The City will donate $150,000 to create public art commemorating the slave trade near Faneuil Hall, one of 10 projects chosen to receive financial backing from the Edward Ingersoll Browne Trust Fund. WIKIMEDIA COMMONS

More than $800,000 in grants have been awarded to 10 public arts and culture projects across the city, including a memorial for the victims of the 2013 Boston Marathon bombings and art near Faneuil Hall to commemorate Africans and African Americans sold into slavery in the city.

The grants, announced in a press release Thursday by Mayor Martin Walsh and the Mayor’s Office of Arts and Culture, are funded through the Edward Ingersoll Browne Trust Fund, a public space improvement fund donated to the City by a wealthy merchant in 1892.

Walsh said in the release the Browne fund has in the past positively impacted Boston and that he looks forward to seeing the projects supplemented by this year’s grants.

“The grantees in this round of Browne funding represent a diverse array of projects from all across the City of Boston,” Walsh said. “We’ve seen the tremendous impact that public art and the beautification of neighborhoods can have on the City as a whole, and I am excited to see these projects enhance neighborhoods and uplift communities.”

Kristina Carroll, communications director for the Mayor’s Office of Arts and Culture, said the recipients this year cover a wide range of neighborhoods and art mediums in the city.

“There’s a good variety of groups there, and they’re all kind of in different phases of the process of some of these projects have already been completed, some are still in the works,” Carroll said. “And they take place throughout the city, so they’re in different neighborhoods, and different types of art projects, too.”

Recipients’ funding is going toward projects including landscaping and lighting improvements, memorials, restoration, public artwork and ornamental fencing.

In addition to the Browne fund, Carroll said, the Office of Arts and Culture has a Percent for Art program, which allocates 1 percent of the City’s capital construction budget toward the creation of permanent public art throughout the city.

“We have a few different projects underway right now, and these projects typically take a couple years to complete, so there are all kinds of different stages,” Carroll said.

Alexandria Guy, 25, of Brighton, said she thinks art in cities is important because it is a way for the community to express itself.

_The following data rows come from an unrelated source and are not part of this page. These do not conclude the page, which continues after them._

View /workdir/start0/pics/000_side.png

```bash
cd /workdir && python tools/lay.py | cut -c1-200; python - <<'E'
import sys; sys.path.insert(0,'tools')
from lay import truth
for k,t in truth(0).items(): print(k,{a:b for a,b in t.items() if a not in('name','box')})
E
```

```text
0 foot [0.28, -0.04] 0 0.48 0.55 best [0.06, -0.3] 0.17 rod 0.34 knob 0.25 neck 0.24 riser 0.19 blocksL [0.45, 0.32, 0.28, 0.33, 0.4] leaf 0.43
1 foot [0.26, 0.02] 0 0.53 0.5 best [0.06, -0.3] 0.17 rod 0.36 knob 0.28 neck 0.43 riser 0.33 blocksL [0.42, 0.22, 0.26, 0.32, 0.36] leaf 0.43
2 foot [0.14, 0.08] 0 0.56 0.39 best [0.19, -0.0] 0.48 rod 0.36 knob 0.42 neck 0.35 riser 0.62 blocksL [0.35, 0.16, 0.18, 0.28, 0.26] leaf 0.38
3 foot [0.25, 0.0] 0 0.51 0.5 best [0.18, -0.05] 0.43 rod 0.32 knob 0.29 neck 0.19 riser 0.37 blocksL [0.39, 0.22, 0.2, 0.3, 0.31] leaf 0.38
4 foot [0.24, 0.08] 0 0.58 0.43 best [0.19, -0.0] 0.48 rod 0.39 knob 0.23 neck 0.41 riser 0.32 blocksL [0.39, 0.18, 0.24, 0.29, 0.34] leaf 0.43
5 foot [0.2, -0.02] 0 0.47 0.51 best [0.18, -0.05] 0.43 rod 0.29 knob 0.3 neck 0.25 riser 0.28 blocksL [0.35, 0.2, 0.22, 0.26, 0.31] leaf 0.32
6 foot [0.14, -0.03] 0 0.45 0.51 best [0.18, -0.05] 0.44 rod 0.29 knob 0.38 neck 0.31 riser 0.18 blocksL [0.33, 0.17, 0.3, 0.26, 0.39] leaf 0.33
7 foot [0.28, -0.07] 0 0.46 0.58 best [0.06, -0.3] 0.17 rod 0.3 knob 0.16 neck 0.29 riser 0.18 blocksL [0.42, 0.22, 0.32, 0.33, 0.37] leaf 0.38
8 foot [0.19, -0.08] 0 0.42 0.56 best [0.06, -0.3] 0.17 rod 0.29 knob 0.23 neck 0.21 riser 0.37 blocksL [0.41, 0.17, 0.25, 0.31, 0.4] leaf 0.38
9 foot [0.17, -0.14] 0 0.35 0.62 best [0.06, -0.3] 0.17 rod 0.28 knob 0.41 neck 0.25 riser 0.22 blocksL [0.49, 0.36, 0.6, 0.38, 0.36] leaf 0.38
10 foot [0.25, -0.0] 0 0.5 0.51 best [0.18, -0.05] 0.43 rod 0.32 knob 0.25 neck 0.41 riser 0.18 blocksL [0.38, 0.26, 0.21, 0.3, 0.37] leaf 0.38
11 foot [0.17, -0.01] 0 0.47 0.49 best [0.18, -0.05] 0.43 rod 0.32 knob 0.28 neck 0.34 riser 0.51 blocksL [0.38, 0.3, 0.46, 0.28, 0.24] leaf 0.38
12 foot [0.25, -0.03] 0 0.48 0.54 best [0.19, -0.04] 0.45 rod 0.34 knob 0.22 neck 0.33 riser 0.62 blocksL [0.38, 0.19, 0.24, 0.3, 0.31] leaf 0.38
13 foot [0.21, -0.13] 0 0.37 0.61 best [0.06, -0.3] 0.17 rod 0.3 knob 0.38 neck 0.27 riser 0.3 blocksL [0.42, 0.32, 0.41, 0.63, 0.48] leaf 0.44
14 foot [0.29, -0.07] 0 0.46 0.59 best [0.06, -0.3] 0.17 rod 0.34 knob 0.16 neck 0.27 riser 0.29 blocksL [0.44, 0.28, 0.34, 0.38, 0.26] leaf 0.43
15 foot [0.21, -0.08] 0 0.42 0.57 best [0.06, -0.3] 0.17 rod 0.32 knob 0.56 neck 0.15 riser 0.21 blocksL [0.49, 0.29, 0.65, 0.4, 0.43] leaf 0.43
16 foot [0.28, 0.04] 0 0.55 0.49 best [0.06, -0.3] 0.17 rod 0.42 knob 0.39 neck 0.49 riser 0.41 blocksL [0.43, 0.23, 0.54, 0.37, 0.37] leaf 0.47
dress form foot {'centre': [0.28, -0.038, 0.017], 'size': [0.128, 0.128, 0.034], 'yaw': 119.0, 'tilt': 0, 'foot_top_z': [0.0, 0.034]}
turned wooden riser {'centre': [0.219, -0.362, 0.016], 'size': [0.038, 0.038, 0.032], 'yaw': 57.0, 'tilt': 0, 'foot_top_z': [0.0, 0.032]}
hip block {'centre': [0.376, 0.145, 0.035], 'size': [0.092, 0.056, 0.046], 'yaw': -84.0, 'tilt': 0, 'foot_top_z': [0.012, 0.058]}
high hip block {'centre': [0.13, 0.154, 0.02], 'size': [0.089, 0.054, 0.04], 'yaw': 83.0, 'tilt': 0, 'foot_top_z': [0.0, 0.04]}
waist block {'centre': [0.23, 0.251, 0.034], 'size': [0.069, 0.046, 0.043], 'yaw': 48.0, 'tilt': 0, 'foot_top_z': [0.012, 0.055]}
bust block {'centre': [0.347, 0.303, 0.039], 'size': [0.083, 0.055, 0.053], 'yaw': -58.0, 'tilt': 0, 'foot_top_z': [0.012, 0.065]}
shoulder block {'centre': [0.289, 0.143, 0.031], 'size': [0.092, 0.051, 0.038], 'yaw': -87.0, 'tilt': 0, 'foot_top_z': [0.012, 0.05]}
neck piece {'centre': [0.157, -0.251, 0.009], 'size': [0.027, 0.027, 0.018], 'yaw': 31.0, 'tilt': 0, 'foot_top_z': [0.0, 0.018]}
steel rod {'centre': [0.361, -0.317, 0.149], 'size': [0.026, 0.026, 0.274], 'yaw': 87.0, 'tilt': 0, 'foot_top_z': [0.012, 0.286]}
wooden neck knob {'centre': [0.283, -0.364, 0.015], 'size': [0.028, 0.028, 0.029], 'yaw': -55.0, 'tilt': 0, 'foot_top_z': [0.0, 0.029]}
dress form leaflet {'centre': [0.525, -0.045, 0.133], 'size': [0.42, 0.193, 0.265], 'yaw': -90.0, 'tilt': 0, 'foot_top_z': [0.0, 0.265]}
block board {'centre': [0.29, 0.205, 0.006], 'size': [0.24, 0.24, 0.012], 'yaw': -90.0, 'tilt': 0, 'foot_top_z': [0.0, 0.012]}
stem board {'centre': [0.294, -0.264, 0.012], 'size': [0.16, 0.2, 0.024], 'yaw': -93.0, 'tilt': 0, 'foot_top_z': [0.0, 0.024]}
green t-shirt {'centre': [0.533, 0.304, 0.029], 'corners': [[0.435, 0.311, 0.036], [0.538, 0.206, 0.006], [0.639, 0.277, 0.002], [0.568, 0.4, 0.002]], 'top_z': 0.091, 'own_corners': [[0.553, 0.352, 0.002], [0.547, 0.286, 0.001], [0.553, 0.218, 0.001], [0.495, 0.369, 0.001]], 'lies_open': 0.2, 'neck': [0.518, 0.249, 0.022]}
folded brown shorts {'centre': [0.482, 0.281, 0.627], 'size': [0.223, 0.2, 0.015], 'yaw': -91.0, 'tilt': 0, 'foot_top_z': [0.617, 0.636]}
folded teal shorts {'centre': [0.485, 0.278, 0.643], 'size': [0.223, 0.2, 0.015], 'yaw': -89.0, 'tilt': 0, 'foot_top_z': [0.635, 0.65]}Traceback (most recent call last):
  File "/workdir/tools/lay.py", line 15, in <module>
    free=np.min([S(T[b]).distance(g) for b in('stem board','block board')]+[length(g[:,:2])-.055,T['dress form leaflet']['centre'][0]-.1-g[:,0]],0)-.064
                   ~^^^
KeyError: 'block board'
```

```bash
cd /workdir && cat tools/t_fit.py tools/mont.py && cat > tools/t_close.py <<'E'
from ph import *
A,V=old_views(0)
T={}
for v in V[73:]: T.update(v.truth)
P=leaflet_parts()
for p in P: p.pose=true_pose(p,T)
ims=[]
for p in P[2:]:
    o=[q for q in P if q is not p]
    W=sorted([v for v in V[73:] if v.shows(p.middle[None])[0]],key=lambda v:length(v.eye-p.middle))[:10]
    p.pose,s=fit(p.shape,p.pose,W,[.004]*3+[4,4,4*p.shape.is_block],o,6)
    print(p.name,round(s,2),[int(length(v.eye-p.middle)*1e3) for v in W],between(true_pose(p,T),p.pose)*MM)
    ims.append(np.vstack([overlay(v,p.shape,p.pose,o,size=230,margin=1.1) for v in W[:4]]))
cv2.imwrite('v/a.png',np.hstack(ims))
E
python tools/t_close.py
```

“It definitely reflects the people who live there,” Guy said. “In New York, for example, as you go from different borough to borough, you see how that borough shaped their area just by the artwork that you see there.”

Oliver Ashman, 25, of Allston, said he thinks art is important for individuals as well as the community.

“Hopefully it can bring some revenue for the City at the end of the day,” Ashman said.

Nyah Jordan contributed to the reporting of this article.